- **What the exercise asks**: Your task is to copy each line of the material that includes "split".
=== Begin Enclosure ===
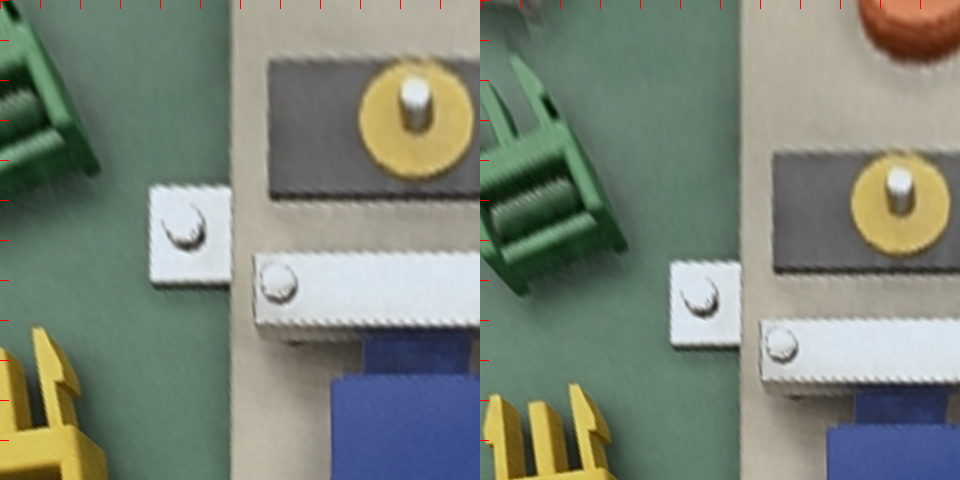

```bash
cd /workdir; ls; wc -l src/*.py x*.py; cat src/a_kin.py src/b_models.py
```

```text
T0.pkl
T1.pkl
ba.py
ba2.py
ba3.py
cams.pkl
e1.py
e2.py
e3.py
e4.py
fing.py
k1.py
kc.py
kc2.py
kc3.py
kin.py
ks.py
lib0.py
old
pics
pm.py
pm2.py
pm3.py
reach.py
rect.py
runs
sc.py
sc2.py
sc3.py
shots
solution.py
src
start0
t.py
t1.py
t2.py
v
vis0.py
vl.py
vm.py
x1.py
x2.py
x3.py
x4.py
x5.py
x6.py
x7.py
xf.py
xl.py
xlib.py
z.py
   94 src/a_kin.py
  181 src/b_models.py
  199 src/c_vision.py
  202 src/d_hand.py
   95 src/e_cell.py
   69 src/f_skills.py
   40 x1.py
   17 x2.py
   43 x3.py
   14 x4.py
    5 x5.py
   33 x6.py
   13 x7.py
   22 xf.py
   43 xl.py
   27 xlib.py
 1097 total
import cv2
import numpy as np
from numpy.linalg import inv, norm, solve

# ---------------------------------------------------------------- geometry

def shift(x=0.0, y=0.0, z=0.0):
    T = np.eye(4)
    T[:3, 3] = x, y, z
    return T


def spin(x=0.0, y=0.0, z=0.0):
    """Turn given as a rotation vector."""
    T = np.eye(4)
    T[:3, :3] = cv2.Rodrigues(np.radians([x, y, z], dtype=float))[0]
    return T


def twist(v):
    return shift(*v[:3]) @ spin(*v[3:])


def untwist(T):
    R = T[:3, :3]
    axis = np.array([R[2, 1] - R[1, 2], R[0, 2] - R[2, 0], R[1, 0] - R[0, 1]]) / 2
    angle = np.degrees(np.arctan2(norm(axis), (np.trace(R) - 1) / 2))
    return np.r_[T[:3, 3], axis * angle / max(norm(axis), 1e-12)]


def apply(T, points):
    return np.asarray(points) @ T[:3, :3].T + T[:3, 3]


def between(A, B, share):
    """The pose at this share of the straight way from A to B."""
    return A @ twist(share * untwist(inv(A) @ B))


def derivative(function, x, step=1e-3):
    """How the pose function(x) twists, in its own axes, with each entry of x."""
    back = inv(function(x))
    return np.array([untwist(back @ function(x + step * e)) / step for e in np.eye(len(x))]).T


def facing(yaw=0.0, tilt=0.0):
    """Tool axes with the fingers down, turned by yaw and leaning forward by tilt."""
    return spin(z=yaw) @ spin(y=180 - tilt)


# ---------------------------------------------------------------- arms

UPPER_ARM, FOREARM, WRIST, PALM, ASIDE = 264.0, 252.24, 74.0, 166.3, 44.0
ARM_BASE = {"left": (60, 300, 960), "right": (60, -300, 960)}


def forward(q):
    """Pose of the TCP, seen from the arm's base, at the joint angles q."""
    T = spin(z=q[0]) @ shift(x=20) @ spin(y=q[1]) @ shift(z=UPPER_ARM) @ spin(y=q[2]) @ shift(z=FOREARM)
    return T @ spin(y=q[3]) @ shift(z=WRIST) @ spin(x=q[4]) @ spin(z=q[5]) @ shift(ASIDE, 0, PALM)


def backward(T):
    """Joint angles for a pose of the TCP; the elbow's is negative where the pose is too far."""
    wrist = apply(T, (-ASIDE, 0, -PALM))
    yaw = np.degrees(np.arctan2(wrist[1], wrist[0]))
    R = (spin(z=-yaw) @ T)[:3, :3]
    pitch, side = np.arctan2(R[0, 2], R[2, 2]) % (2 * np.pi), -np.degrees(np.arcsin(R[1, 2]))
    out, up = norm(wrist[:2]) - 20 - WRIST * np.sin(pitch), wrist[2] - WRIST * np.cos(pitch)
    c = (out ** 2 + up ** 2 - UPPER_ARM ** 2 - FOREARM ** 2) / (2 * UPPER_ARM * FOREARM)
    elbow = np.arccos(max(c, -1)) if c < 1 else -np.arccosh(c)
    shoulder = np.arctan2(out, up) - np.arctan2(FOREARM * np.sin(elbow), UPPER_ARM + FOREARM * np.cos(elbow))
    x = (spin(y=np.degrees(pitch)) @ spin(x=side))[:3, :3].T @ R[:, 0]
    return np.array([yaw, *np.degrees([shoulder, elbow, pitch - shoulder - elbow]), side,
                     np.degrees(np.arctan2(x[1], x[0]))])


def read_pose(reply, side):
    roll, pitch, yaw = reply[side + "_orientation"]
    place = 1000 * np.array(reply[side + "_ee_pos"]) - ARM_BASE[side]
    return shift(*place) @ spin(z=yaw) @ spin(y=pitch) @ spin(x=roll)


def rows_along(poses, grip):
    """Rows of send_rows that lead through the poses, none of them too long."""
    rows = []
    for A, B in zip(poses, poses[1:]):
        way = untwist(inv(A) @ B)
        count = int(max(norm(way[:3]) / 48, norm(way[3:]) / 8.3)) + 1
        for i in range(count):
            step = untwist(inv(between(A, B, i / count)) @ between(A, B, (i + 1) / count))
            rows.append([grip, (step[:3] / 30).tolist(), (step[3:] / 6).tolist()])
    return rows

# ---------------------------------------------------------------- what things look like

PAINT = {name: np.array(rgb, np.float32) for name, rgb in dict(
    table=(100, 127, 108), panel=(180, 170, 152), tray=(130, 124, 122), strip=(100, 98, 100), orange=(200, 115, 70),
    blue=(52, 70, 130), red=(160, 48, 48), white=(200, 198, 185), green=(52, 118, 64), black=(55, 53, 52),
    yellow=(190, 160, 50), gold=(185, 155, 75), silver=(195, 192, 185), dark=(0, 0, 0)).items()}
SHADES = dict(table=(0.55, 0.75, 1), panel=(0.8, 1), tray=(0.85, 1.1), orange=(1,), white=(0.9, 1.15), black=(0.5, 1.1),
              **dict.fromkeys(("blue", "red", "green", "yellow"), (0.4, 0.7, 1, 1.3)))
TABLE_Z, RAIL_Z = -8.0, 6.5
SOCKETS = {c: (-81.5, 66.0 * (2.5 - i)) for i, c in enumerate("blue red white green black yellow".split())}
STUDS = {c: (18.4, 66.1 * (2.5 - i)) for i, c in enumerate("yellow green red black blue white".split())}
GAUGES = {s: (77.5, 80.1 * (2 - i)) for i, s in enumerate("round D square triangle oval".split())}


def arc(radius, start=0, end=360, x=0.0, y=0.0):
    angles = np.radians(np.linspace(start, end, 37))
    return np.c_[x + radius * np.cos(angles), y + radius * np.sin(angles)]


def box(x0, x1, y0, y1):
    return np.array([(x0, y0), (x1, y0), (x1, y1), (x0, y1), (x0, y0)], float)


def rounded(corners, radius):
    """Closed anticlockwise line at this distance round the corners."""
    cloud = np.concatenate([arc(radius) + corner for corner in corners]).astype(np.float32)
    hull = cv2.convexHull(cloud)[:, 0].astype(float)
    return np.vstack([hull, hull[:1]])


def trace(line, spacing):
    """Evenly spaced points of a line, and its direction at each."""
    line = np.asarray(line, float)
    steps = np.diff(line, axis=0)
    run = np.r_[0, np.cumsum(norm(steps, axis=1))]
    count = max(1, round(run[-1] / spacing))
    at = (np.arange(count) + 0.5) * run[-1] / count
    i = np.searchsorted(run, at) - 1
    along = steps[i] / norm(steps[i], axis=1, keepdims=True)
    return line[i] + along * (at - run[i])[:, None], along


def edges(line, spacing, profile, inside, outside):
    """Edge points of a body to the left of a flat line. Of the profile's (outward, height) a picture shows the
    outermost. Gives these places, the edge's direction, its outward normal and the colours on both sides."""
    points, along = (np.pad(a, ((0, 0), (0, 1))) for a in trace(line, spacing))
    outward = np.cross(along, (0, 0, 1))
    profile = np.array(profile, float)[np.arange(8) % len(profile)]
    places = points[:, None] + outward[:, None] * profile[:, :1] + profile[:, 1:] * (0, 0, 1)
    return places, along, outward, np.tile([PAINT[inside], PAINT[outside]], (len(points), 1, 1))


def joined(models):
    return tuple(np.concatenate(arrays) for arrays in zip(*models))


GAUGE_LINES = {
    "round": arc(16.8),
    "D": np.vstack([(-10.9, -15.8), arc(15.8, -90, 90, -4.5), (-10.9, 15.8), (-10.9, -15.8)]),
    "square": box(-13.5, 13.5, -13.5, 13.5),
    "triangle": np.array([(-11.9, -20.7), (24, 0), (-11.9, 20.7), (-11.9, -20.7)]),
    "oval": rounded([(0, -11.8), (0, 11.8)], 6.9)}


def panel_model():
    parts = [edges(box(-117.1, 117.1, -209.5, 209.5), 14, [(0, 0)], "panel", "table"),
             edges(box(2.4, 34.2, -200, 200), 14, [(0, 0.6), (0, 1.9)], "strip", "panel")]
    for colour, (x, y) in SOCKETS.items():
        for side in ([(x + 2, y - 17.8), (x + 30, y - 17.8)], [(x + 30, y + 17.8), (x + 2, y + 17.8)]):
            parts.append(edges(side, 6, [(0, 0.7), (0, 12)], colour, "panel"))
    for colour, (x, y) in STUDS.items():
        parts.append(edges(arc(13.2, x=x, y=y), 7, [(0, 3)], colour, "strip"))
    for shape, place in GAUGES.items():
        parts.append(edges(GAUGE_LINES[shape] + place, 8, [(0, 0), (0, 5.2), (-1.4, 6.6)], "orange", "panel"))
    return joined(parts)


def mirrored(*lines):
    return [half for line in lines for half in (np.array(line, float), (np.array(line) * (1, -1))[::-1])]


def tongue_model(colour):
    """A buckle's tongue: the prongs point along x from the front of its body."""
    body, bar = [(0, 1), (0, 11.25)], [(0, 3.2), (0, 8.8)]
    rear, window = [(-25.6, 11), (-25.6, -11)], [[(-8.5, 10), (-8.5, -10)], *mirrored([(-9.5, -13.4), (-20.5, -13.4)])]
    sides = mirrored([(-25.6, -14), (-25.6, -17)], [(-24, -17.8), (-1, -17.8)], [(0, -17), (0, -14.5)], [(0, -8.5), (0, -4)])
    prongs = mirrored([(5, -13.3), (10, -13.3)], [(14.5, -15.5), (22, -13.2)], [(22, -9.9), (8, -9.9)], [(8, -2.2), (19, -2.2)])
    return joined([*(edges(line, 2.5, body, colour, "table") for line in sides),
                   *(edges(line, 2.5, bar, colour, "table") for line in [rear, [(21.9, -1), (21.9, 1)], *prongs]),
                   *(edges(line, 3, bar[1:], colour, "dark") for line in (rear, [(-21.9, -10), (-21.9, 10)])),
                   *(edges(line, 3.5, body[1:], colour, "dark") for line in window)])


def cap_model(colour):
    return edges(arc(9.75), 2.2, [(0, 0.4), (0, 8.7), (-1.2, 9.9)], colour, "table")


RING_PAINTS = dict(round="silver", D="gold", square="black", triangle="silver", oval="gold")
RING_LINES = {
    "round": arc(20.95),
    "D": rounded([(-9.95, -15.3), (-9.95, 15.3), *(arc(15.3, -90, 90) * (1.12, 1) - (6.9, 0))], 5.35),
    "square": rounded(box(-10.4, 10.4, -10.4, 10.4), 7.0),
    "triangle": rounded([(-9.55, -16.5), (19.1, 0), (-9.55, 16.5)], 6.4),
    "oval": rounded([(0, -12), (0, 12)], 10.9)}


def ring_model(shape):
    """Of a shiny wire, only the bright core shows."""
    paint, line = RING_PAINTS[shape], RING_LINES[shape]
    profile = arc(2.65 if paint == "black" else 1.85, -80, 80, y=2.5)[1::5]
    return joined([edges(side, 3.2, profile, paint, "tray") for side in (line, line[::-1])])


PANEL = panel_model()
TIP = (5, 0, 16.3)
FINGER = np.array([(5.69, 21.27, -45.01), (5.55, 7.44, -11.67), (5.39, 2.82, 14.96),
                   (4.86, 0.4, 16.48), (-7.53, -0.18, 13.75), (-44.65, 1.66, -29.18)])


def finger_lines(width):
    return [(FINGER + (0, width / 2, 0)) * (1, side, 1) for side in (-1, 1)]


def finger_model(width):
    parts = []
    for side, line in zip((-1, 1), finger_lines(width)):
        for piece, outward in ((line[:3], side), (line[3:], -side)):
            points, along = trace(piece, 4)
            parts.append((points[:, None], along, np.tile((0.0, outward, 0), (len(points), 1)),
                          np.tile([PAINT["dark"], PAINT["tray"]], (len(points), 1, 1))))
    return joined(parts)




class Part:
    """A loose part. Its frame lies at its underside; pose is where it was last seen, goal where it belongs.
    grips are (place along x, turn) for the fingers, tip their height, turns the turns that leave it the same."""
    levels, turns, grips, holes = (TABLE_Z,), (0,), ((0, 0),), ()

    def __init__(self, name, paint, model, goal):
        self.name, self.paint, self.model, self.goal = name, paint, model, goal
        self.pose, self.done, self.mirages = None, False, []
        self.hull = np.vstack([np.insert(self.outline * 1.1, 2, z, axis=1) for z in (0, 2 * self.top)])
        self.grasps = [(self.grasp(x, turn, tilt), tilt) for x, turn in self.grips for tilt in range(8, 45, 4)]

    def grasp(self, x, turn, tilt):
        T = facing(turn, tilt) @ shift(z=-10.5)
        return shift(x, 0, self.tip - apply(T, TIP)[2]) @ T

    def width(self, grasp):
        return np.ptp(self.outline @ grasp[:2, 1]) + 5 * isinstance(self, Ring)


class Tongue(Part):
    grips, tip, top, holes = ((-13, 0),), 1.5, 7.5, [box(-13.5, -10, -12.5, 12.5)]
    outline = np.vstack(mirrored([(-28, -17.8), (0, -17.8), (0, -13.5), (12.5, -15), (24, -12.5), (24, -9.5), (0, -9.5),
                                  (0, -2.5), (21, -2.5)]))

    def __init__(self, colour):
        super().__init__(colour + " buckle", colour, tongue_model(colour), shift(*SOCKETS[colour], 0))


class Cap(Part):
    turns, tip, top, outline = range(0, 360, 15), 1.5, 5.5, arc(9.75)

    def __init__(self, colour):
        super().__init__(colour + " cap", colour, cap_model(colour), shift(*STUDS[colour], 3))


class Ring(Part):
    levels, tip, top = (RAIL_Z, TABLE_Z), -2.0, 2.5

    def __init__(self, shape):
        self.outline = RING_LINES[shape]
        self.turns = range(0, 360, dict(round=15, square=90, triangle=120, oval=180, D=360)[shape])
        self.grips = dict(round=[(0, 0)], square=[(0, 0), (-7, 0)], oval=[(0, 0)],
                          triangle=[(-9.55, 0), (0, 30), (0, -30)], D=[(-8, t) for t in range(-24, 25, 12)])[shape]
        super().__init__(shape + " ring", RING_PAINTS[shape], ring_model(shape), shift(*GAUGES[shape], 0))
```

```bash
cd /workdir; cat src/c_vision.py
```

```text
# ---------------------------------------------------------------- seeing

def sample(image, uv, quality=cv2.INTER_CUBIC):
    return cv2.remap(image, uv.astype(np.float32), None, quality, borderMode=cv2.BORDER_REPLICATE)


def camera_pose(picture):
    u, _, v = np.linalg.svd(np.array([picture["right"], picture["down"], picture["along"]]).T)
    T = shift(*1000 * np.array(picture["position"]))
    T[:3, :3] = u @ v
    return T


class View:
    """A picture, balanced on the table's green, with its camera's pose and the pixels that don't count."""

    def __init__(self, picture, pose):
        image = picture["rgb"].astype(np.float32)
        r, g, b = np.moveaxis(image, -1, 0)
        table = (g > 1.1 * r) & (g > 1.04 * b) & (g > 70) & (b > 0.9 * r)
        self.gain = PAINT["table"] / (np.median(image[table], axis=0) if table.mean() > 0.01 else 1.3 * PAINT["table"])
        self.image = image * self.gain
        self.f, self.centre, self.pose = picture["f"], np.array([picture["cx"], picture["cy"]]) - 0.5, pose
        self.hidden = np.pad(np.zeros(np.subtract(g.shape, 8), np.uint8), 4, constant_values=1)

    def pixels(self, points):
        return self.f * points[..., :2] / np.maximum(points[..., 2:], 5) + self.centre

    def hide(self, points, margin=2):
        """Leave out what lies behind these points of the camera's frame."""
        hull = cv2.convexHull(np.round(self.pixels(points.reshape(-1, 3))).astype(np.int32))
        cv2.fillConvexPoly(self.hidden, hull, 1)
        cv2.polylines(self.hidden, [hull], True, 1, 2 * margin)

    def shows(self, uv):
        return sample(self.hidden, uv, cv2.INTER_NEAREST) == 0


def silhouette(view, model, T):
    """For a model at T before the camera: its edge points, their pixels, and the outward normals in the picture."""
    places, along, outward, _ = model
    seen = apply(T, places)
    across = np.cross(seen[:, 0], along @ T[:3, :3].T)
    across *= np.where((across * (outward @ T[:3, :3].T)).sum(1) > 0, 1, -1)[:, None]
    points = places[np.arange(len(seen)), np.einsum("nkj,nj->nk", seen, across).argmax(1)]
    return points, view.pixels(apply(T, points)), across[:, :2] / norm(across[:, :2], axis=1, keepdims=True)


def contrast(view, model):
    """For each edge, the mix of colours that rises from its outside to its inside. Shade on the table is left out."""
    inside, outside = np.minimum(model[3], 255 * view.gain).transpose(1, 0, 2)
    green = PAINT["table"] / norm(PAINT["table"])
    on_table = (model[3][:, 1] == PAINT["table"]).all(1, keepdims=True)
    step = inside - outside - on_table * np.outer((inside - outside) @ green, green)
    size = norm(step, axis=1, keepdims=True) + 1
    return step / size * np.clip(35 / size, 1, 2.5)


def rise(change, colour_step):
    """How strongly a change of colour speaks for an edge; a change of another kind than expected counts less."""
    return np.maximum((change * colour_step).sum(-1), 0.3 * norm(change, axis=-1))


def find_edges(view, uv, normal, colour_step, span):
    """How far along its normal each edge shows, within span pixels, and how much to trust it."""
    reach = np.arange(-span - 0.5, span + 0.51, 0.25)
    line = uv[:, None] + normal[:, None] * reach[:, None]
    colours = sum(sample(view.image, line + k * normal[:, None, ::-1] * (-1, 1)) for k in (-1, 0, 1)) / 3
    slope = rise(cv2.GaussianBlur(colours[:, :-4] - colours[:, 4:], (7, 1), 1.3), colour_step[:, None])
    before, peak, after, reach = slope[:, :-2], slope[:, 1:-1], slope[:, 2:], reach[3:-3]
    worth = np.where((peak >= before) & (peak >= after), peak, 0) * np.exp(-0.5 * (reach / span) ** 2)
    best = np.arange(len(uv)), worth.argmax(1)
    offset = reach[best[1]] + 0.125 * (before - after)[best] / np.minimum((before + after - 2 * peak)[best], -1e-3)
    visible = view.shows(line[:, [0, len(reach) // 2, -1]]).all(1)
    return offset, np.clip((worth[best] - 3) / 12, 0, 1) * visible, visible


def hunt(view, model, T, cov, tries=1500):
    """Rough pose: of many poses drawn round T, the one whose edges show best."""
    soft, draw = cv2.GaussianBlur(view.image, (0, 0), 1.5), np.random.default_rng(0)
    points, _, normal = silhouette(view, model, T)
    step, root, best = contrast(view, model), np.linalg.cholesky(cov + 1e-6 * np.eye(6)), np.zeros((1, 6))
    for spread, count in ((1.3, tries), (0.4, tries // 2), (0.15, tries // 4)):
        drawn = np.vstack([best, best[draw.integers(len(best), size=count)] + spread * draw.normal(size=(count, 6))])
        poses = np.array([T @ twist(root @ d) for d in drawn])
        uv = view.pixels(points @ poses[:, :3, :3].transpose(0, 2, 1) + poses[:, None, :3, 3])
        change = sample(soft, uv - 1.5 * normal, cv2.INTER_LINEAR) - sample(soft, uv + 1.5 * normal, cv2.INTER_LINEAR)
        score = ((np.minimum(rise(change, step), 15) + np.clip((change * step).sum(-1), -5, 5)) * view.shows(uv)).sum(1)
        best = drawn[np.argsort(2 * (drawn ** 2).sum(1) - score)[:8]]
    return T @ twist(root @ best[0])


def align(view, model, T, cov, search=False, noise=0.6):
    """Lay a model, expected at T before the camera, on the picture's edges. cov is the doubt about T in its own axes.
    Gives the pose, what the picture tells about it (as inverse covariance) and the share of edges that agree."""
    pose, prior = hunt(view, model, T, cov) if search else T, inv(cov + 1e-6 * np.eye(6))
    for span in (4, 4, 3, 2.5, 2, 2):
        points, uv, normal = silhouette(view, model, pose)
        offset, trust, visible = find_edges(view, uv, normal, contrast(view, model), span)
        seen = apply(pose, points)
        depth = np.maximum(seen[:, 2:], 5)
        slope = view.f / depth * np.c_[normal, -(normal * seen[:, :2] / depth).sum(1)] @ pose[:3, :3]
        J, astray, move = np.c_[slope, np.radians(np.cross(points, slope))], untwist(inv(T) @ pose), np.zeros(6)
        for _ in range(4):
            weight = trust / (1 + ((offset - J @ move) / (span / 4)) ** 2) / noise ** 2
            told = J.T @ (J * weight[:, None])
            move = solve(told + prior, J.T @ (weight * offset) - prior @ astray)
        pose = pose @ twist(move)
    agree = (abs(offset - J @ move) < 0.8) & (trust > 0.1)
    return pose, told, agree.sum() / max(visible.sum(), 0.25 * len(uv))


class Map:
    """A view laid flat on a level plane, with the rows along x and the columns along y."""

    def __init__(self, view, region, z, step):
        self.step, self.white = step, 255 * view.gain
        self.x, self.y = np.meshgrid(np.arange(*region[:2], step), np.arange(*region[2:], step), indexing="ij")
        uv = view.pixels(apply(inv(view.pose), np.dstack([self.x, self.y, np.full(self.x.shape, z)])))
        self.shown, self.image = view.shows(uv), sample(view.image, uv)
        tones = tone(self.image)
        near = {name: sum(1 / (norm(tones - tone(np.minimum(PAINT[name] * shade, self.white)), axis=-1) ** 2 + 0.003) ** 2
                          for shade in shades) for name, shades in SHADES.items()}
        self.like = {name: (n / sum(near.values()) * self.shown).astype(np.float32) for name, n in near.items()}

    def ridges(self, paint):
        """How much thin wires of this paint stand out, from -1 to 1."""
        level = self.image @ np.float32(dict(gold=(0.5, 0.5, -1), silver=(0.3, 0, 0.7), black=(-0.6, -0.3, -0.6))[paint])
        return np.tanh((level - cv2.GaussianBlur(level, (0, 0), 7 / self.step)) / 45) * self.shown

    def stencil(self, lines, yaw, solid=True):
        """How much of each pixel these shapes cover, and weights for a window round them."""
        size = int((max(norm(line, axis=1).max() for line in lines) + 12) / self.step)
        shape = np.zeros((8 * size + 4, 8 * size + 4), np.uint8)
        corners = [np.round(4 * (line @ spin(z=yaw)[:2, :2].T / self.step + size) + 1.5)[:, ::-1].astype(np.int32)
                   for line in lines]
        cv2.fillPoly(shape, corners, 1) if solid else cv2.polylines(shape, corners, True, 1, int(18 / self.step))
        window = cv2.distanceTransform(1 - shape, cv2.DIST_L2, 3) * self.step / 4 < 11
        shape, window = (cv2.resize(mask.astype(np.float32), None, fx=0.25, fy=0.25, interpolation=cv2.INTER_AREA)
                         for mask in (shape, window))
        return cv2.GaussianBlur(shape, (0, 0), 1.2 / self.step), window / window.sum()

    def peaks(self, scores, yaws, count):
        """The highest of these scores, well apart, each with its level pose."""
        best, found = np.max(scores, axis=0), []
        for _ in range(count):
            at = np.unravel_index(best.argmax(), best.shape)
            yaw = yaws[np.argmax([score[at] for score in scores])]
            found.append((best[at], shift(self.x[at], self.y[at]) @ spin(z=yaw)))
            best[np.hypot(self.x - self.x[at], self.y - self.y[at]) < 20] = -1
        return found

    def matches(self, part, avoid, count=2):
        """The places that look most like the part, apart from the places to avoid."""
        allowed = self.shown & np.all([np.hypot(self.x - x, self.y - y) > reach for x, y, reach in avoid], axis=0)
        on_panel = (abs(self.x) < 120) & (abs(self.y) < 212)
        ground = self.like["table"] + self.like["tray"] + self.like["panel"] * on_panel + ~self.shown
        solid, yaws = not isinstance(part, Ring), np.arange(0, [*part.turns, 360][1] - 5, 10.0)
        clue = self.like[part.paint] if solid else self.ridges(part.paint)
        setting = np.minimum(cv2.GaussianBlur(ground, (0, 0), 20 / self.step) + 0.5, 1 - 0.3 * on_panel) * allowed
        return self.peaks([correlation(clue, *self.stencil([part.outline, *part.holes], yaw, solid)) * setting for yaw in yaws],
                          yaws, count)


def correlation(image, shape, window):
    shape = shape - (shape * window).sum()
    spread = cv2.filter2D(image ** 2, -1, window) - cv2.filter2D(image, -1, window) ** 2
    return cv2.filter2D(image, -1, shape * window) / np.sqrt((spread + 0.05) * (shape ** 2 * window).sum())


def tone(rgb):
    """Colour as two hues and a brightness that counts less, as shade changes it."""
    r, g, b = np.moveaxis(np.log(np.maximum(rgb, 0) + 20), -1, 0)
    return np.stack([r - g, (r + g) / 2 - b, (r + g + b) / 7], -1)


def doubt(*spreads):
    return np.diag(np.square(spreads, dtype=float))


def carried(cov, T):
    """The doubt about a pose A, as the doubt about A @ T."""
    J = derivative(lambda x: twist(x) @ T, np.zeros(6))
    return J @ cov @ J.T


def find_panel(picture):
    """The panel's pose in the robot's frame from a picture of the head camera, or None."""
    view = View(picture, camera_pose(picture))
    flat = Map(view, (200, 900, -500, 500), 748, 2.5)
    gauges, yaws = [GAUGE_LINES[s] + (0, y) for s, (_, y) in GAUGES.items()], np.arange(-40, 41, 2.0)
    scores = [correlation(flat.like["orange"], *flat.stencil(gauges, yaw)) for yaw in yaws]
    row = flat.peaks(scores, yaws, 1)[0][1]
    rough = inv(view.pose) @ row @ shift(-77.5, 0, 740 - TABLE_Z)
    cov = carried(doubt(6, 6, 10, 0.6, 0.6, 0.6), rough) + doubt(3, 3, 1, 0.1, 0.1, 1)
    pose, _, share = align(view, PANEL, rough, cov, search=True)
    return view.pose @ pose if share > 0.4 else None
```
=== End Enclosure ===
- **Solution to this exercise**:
SOCKETS = {c: (-81.5, 66.0 * (2.5 - i)) for i, c in enumerate("blue red white green black yellow".split())}
STUDS = {c: (18.4, 66.1 * (2.5 - i)) for i, c in enumerate("yellow green red black blue white".split())}
GAUGES = {s: (77.5, 80.1 * (2 - i)) for i, s in enumerate("round D square triangle oval".split())}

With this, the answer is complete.